Hinsichtlich der im Prüfungstermin von den Finanzbehörden geltend gemachten Forderungen ist zu berücksichtigen, dass ein Nicht-Bestreiten für den Gemeinschuldner aber auch für den Konkursverwalter weitreichende Folgen haben kann. Denn die Eintragung in die Konkurstabelle kommt in ihrer Rechtswirkung einer Steuerfestsetzung gleich, gegen die ein Rechtsbehelf nicht mehr gegeben ist. Ohne erneut einen Steuer- bzw. Haftungsbescheid erlassen zu müssen, kann die Finanzbehörde nach Beendigung des Konkursverfahrens gegen den Gemeinschuldner die Vollstreckung betreiben (§ 164 Abs. 2 KO). Damit erlangt die unwidersprochen gebliebene Feststellung eines Anspruches als Konkursforderung gegenüber allen Konkursgläubigern wie auch gegenüber dem Gemeinschuldner die Wirksamkeit eines rechtskräftigen Urteils bzw. eines Vollstreckungstitels.
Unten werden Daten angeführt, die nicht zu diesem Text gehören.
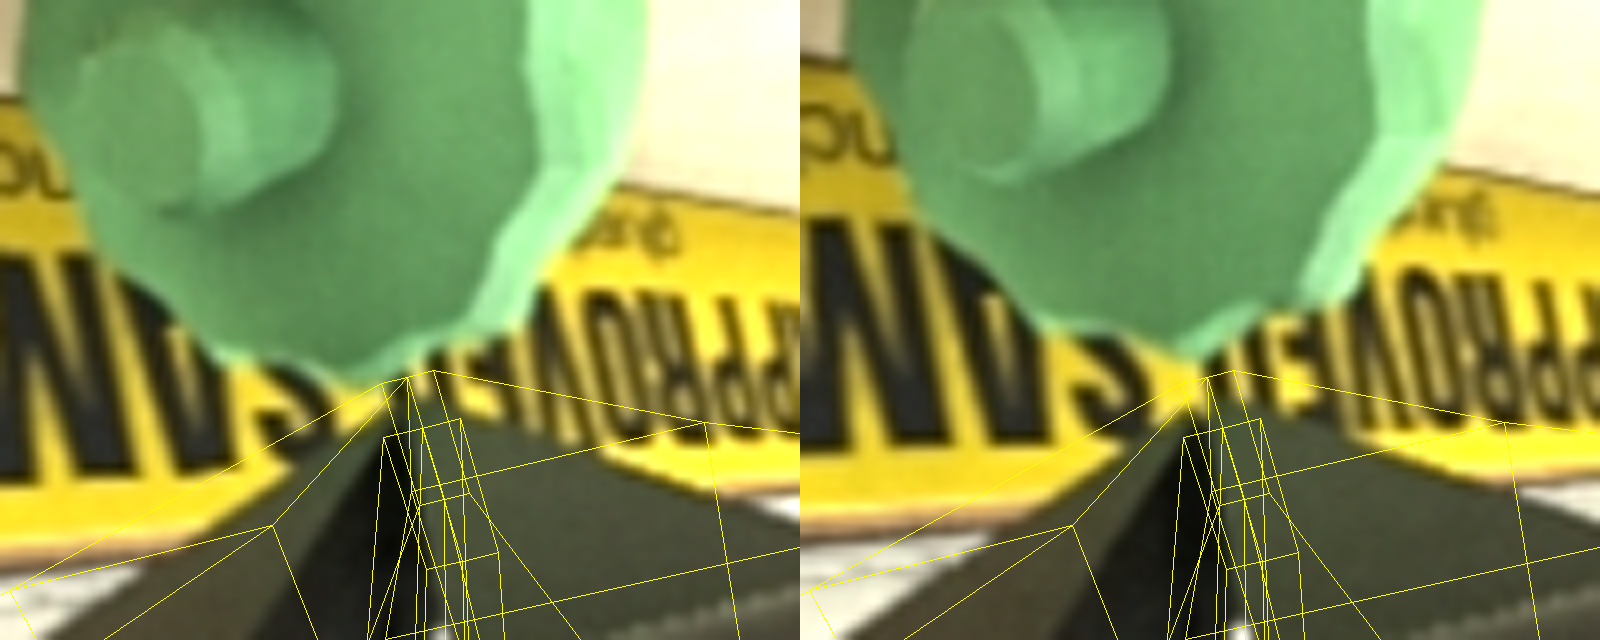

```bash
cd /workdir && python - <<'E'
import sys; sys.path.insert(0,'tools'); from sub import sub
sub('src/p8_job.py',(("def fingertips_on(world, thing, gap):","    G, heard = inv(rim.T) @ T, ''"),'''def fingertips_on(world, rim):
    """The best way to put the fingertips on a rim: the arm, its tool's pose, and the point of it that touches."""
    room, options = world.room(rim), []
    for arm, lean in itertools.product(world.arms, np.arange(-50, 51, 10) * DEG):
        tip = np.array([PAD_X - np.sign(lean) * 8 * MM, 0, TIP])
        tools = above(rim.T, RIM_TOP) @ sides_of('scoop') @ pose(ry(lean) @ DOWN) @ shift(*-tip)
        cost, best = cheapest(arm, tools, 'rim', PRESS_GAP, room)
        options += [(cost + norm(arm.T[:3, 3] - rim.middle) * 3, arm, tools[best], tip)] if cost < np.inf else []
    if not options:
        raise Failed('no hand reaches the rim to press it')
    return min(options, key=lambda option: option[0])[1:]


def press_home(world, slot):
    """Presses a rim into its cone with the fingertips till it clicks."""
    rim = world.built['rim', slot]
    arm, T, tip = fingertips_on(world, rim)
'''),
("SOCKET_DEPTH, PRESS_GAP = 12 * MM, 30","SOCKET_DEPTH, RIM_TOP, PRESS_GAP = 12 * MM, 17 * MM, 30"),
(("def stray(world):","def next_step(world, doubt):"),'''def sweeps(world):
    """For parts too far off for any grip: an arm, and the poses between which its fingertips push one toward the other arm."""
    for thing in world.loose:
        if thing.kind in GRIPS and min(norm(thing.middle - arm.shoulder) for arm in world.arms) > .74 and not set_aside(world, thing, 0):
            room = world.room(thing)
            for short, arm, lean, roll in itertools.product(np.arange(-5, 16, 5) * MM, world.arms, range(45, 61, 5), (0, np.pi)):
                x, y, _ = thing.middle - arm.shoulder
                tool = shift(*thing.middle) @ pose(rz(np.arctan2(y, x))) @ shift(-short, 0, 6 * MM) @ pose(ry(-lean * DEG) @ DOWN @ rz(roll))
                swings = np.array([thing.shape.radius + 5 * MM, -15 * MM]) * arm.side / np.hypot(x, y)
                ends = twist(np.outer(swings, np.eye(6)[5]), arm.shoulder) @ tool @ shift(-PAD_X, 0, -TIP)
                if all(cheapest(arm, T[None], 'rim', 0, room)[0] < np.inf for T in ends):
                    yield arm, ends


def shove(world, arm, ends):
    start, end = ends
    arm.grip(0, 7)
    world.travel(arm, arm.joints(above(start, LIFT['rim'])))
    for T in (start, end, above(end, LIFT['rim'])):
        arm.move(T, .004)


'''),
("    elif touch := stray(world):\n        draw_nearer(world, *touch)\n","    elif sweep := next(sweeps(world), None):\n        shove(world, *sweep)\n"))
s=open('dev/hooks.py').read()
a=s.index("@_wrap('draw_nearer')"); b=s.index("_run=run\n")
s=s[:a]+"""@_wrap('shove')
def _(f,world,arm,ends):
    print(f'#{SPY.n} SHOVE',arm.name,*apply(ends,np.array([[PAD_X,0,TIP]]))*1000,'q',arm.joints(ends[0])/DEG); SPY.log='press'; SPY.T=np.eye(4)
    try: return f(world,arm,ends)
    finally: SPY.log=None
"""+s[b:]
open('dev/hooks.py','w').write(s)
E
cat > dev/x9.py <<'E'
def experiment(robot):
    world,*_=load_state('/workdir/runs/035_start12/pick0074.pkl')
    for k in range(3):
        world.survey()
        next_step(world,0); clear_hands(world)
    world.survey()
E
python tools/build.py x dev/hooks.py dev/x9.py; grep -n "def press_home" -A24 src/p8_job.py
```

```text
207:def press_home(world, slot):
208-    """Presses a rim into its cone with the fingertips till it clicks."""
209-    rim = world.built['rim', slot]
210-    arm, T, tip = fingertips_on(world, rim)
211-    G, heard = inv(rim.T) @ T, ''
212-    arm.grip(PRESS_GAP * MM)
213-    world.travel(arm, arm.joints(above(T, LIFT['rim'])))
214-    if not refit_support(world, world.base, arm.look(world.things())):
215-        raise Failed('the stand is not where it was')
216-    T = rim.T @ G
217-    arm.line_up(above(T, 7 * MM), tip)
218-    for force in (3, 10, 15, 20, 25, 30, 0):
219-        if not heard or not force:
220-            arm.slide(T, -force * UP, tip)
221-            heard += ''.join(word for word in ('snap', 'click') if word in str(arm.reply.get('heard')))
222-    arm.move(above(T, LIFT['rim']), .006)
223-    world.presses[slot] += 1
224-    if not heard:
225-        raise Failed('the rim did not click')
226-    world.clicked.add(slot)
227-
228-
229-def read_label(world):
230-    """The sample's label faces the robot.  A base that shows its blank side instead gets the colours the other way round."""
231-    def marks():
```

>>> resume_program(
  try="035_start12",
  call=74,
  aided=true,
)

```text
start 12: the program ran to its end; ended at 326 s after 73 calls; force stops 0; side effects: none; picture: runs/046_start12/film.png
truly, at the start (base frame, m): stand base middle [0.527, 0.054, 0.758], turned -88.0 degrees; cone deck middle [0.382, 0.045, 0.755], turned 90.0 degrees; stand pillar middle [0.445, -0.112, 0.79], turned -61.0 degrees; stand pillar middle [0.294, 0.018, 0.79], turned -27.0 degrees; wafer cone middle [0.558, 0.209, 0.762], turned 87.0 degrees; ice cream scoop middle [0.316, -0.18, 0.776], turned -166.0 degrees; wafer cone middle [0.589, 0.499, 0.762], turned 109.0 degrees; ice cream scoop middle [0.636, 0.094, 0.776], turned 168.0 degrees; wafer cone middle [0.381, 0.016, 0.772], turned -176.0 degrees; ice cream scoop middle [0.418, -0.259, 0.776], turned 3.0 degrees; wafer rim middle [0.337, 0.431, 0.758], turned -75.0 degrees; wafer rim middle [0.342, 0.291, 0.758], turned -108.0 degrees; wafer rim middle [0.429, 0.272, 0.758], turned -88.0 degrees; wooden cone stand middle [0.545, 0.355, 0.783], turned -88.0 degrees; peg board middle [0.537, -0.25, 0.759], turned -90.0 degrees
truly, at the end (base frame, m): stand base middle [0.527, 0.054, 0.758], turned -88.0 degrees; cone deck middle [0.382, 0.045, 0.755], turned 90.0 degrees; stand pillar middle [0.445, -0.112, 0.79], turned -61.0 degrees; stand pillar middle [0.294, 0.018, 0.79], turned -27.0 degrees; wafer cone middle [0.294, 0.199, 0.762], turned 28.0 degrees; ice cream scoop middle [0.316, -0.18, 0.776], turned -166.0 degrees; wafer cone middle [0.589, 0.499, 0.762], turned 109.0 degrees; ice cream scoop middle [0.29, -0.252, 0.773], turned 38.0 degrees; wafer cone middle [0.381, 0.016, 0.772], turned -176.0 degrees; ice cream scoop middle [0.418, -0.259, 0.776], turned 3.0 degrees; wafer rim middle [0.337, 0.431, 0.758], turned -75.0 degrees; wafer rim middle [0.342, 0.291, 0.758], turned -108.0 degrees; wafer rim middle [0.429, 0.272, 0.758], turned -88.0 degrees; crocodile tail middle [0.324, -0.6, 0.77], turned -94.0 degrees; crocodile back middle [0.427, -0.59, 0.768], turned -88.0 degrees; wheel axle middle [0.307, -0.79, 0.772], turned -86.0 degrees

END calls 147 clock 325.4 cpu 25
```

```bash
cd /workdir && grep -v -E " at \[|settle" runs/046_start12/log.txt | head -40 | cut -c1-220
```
Aufgrund seiner Stellung und besonderen Verantwortung im Konkursverfahren kann dem Konkursverwalter schwerlich ein Interesse daran abzusprechen sein, im Prüfungstermin Forderungen, deren Rechtmäßigkeit er in Zweifel zieht, auch dann entgegen zu treten, wenn ihre Realisierbarkeit im und nach Beendigung des Konkursverfahrens nahezu aussichtslos erscheint. Nach der Rechtsauffassung des FG müsste er auch eine offensichtlich unbegründete Forderung unwidersprochen lassen und damit „sehenden Auges” die Rechtskraftwirkung des Tabelleneintrags und damit die Schaffung eines Vollstreckungstitels —auch zum Nachteil des Gemeinschuldners— hinnehmen. Dies widerspricht jedoch seiner Pflicht, die Masse vor unberechtigten Angriffen zu schützen (vgl. Kuhn/Uhlenbruck, Konkursordnung, 11. Aufl., § 6 Rdnr. 41). Denn gemäß § 3 Abs. 1 KO dient die Konkursmasse nur der Befriedigung von begründeten Vermögensansprüchen an den Gemeinschuldner. Aufgrund der mit seiner Tätigkeit verbundenen Gefahr, sich infolge seines Handelns oder Unterlassens haftungsrechtlichen Ansprüchen auszusetzen, kann dem Konkursverwalter nicht verwehrt werden, den aus seiner Sicht sichersten Weg zu wählen. Dies schließt auch einen Widerspruch gegen angemeldete Forderungen ein, auf die voraussichtlich keine Quote entfallen wird. Denn eine zuverlässige Aussage über den endgültigen Bestand der zur Aufteilung gekommenen Konkursmasse wird sich erst nach Abschluss des Konkursverfahrens treffen lassen.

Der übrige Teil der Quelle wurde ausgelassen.